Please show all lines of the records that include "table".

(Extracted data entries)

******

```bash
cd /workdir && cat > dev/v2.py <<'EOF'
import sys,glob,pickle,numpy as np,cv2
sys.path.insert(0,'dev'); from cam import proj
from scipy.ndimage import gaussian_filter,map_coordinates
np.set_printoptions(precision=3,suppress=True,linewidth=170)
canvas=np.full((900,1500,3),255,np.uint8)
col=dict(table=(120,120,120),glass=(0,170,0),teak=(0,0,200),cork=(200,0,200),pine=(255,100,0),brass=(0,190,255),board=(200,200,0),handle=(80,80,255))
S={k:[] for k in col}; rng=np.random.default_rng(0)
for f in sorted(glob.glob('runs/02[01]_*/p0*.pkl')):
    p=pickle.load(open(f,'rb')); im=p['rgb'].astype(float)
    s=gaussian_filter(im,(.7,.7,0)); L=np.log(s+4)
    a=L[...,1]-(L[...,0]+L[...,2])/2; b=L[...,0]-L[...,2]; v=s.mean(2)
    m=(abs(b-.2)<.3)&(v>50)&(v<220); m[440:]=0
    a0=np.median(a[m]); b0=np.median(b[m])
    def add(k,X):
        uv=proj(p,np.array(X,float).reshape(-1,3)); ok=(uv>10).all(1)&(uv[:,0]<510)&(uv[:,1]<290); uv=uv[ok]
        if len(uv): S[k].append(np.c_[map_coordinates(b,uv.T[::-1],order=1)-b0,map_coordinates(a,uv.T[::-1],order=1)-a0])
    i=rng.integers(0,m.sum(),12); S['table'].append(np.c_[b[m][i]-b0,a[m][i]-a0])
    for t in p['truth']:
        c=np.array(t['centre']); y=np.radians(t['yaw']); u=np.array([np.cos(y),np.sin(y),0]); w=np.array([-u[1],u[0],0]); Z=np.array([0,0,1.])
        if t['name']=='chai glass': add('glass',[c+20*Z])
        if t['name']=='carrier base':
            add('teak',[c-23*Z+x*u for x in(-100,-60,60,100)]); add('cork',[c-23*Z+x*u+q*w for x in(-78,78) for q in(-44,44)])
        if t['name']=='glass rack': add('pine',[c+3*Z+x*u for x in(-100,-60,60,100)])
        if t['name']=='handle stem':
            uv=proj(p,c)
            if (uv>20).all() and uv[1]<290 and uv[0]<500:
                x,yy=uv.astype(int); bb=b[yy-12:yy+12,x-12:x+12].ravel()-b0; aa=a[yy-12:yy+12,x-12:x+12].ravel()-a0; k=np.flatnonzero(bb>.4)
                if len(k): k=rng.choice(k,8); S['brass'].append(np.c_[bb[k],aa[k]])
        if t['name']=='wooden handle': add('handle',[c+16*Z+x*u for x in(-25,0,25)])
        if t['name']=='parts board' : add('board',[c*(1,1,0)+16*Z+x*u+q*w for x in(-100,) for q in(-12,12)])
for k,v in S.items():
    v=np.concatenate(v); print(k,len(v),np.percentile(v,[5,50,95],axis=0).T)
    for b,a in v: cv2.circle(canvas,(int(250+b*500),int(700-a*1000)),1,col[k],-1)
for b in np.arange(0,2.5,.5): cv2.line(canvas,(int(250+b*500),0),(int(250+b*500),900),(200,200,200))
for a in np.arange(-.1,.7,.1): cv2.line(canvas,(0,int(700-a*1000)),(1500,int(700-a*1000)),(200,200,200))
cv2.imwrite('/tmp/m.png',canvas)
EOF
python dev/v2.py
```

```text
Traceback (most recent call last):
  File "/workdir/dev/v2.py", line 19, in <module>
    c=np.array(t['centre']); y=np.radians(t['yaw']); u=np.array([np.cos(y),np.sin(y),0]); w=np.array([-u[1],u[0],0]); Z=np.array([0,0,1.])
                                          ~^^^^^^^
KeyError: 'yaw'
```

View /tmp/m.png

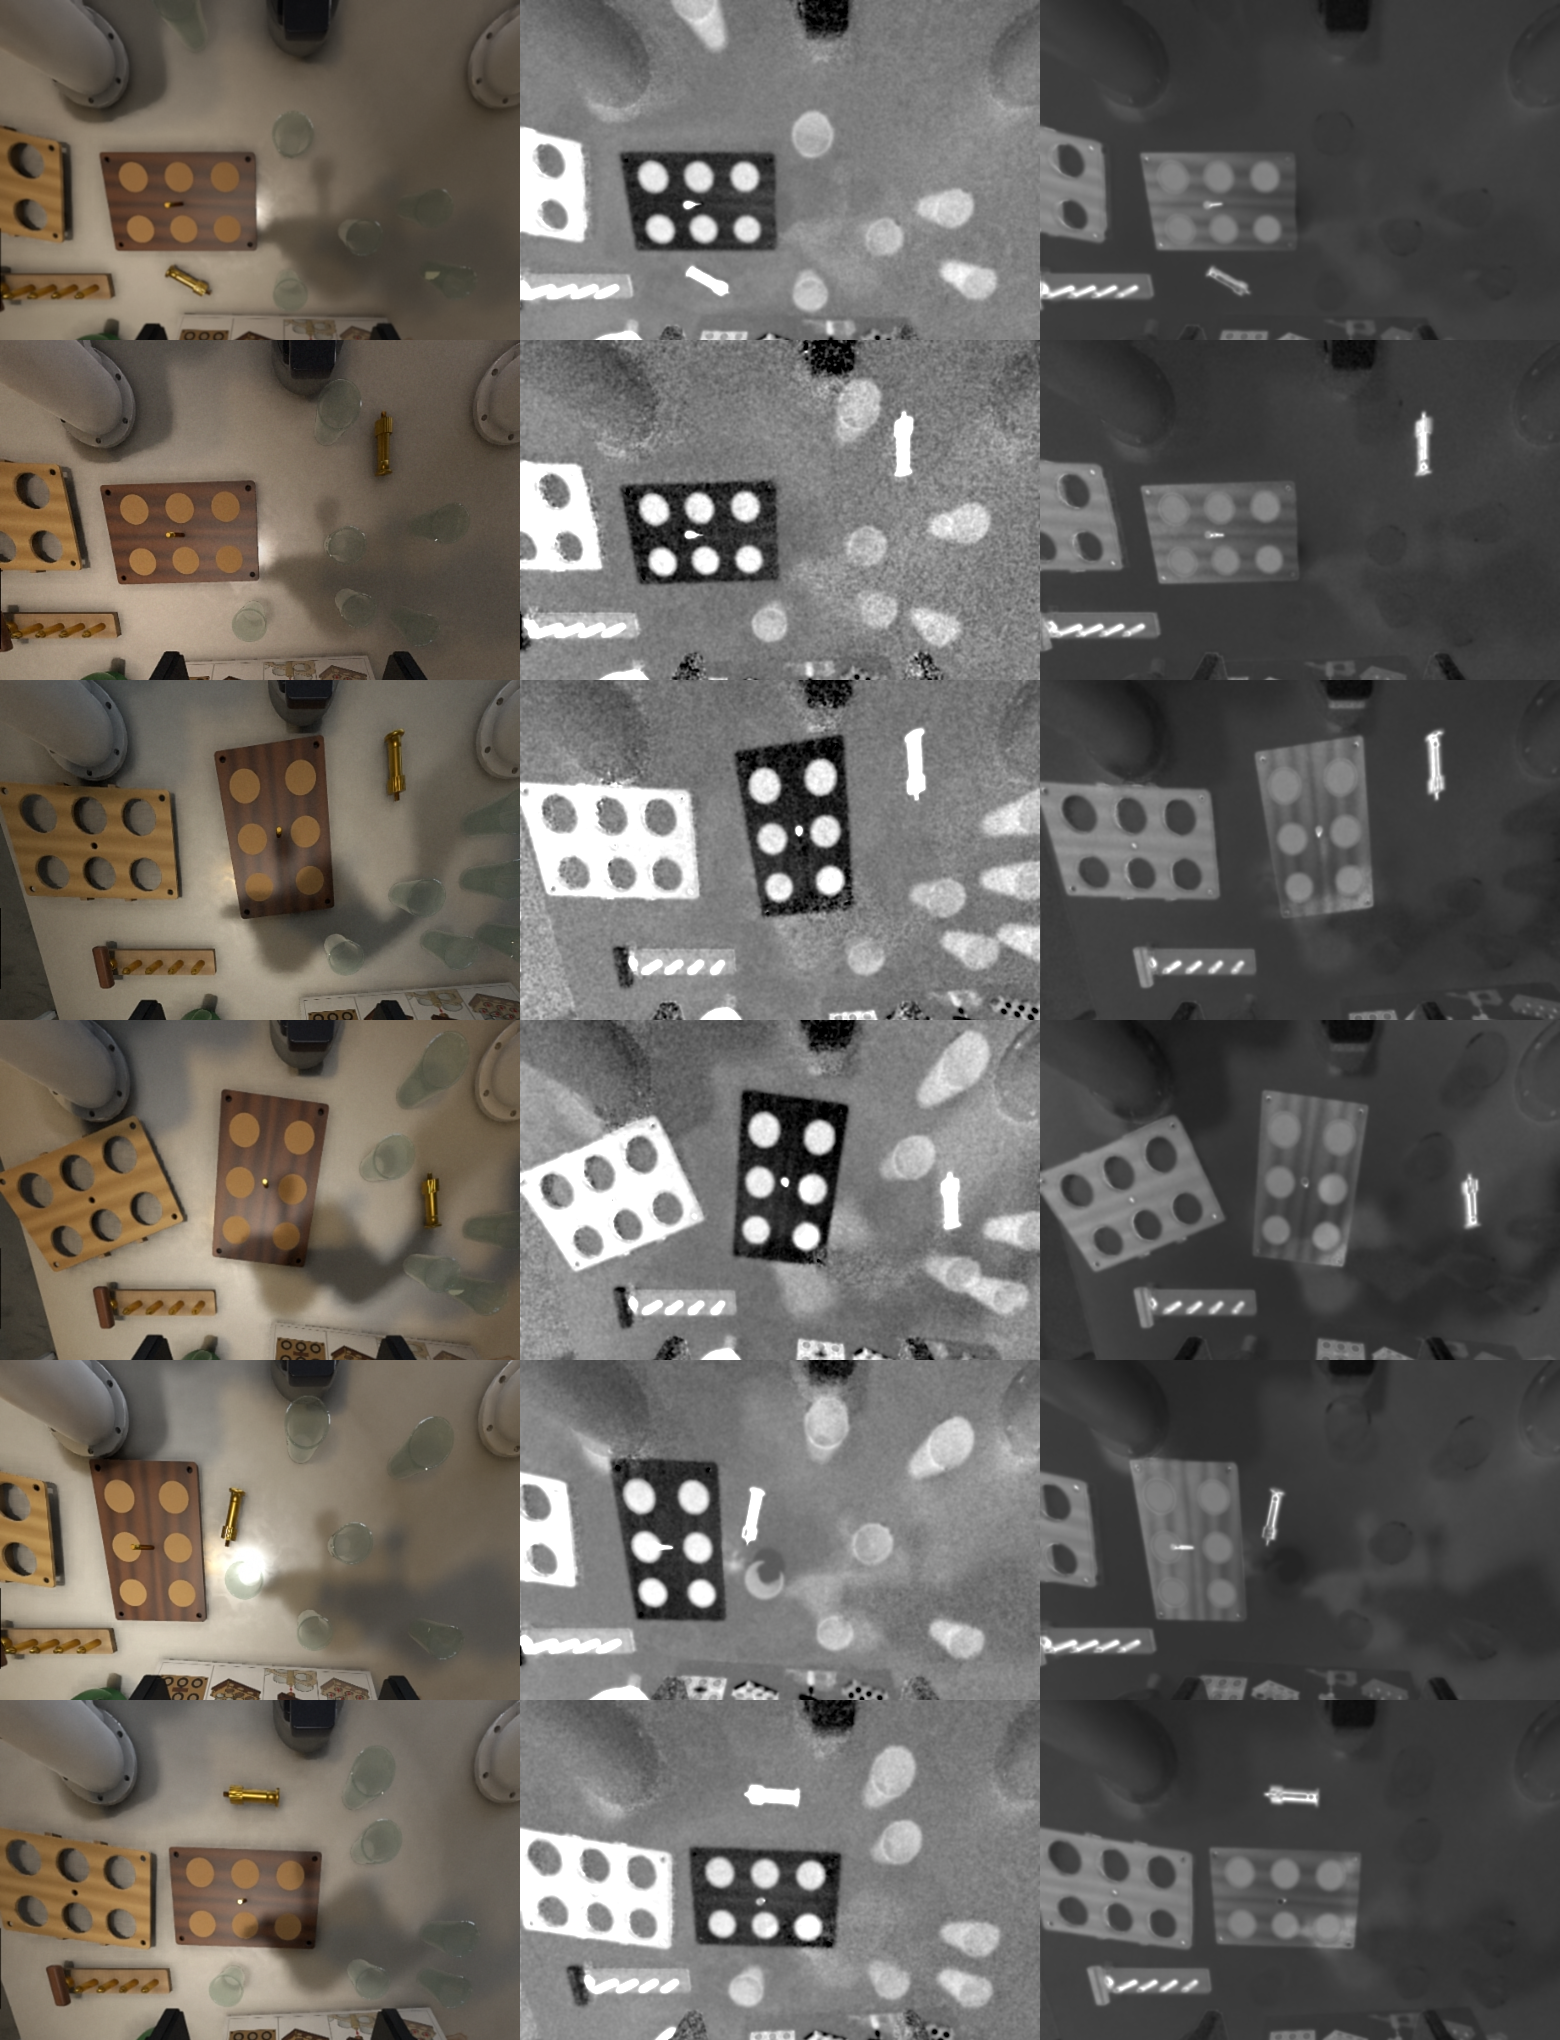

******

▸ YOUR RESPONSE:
col=dict(table=(120,120,120),glass=(0,170,0),teak=(0,0,200),cork=(200,0,200),pine=(255,100,0),brass=(0,190,255),board=(200,200,0),handle=(80,80,255))
    i=rng.integers(0,m.sum(),12); S['table'].append(np.c_[b[m][i]-b0,a[m][i]-a0])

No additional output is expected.